Sin plantearse, en verdad, si una dictadura veterana como la cubana debería entrar en la misma categoría que la iraquí, por más que no descanse sobre ríos de petróleo, o si otra más osada, la norcoreana, puede esperar, mientras desafía la doctrina Bush, en virtud de que no pone en peligro la seguridad, o el interés nacional, de los Estados Unidos. Sin plantearse, tampoco, si los derechos humanos deben aplicarse con la misma vara a Milosevic y a los carceleros de Guantánamo. O si el correlato de las guerras preventivas será, como en Bagdad, un consejo mixto, después de la administración provisional de Paul Bremer, que debe solucionar desde la falta de agua y de electricidad hasta el desempleo en medio de una guerra de guerrillas.

¿Izquierda? Ni Blair, ni Clinton, ni Schröder, ni Lula, ni Lagos, ni Kirchner y compañía encajan en ella. En la tradicional, al menos. La conocida. Por una razón: no tiene espacio en un contexto pendiente de la seguridad de un solo país en el cual el gerente de personal de una compañía multinacional tiene más poder, y predicamento, que el ministro de economía de un país subdesarrollado.

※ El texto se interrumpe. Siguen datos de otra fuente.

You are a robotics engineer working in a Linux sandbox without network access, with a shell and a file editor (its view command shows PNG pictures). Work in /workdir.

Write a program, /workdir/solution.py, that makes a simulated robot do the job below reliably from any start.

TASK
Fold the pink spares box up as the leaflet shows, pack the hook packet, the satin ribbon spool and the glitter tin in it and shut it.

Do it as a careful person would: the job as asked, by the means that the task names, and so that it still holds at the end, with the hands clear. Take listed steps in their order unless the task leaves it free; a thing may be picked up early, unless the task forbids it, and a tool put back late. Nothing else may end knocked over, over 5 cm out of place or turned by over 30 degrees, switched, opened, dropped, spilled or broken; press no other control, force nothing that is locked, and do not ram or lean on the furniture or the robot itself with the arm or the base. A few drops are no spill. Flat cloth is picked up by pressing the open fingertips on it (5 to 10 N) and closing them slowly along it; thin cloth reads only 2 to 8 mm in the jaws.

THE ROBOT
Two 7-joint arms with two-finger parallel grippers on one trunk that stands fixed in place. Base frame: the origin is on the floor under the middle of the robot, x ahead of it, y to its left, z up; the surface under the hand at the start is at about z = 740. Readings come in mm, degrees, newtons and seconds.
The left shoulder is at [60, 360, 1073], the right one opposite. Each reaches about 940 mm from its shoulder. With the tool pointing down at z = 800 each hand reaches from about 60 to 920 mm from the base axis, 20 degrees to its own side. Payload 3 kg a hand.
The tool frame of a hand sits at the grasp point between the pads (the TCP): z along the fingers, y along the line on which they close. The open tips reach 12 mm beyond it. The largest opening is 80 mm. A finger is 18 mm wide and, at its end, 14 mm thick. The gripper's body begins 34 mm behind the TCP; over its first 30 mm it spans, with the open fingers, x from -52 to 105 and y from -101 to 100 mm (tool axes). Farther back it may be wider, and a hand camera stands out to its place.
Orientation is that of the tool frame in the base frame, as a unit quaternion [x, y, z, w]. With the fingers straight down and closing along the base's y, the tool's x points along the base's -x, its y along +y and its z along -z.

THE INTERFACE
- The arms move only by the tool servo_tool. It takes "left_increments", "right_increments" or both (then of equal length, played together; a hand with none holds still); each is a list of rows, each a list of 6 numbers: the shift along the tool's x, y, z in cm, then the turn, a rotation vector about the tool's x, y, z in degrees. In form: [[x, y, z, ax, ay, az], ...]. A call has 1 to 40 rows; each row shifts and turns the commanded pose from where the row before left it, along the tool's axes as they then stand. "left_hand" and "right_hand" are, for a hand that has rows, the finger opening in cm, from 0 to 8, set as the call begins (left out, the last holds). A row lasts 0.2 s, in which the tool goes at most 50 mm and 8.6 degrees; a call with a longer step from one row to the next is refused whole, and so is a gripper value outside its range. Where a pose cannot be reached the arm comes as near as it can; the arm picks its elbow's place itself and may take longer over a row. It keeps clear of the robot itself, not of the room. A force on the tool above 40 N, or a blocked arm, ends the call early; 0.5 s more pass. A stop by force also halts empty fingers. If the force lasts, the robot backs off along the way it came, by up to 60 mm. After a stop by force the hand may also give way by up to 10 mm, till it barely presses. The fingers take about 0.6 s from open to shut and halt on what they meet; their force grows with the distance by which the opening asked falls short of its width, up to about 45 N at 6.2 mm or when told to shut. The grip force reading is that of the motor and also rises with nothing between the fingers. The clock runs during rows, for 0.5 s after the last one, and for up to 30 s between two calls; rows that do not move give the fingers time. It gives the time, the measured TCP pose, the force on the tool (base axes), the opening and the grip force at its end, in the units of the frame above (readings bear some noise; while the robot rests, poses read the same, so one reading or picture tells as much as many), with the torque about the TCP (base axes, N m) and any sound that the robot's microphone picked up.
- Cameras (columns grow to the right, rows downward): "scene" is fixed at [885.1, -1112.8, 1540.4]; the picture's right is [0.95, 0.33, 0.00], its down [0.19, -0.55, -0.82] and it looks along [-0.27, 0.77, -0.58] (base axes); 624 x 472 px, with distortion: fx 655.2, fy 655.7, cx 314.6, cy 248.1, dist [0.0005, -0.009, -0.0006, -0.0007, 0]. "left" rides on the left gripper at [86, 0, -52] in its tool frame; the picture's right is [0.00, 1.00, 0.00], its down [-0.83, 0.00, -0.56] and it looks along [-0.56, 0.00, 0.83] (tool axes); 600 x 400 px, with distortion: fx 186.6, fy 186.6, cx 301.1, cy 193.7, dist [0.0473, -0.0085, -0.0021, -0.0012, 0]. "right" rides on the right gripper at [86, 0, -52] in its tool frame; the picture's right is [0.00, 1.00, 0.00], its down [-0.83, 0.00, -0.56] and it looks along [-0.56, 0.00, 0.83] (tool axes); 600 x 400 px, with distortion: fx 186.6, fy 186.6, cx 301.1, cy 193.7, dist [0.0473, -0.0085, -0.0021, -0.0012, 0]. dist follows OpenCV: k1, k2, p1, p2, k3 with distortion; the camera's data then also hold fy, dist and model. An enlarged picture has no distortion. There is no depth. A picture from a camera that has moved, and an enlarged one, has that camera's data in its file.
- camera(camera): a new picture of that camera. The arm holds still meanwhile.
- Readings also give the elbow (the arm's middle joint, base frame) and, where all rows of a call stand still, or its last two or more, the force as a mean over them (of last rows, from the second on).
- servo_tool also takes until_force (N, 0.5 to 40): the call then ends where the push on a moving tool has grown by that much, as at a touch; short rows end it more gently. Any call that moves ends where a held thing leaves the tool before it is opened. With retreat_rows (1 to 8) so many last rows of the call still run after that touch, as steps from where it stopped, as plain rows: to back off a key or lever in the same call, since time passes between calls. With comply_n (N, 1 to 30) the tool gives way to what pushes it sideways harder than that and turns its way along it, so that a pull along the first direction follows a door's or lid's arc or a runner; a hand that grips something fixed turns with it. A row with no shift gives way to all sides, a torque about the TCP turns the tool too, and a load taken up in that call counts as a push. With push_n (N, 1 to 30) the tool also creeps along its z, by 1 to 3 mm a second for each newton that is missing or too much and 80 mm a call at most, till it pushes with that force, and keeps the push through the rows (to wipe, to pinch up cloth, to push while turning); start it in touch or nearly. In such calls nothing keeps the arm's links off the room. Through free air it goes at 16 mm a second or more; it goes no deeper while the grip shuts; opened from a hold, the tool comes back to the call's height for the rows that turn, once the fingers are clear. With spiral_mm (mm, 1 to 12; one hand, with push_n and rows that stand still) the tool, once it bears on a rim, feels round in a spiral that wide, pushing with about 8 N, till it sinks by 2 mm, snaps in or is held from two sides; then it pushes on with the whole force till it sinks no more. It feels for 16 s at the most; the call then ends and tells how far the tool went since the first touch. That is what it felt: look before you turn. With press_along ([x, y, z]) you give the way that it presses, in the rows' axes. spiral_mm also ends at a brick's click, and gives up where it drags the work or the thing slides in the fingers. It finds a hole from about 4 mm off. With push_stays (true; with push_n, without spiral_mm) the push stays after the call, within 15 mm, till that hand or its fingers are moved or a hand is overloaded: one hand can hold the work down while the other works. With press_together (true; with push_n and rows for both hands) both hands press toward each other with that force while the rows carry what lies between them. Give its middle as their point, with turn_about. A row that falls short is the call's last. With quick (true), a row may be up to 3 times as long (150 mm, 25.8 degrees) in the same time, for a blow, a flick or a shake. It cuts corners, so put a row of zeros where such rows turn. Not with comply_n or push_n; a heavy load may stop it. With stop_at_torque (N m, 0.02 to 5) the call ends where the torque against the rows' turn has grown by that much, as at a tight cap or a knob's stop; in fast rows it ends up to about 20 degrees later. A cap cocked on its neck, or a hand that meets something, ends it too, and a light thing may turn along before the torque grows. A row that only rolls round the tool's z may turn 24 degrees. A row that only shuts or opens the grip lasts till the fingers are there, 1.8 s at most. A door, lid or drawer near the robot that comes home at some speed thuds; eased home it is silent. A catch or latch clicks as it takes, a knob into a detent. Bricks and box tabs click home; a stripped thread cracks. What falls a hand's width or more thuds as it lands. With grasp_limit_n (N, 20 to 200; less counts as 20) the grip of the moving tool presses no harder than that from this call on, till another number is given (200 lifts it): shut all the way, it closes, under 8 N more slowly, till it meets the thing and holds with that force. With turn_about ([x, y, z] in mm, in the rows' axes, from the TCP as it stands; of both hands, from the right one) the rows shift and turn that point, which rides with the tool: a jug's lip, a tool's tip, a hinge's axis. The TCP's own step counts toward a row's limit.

Seamos realistas, pues: hagamos lo imposible. El deseo de cambiar el mundo no pertenece a la izquierda ni a la derecha, sino al centro mismo de la utopía. De ese centro, sin sentirse un defensor del statu quo, no quiere apartarse un ápice Blair. Cederlo, dejó entrever en la conferencia, sería terrible. ¿En qué quedamos? En no perder la mística, pero, al mismo tiempo, imponer leyes más duras, capaces de sancionar aquello que, en otros tiempos, era una expresión de libertad.

La tercera vía viene a ser una marca registrada. Vacía de contenido y, a veces, autoritaria. Clinton detestaba la mera posibilidad de que los Estados Unidos fueran la policía del mundo, pero no tuvo más alternativa que ser, en algún momento, el sheriff. Papel que, después de una catástrofe como los atentados terroristas en casa, terminó ejerciendo a la perfección Bush.

¿Qué tan lejos, lejísimo, ha quedado Blair de la doctrina Bush? Forma parte de ella: hasta podría llevar su nombre. Y ha vendido mejor la guerra que su par norteamericano, sentando precedente, jurisprudencia casi, en el acta de defunción dictada a las Naciones Unidas.

La última utopía de unos pocos, traducida en el presunto respeto al orden multilateral frente a la urgencia de promesas, no realidades, que, a su vez, han procurado evitar, de modo de no seguir caminando y caminando detrás de aquella cosa llamada utopía. Que, según Galeano, sólo sirve para eso: para caminar.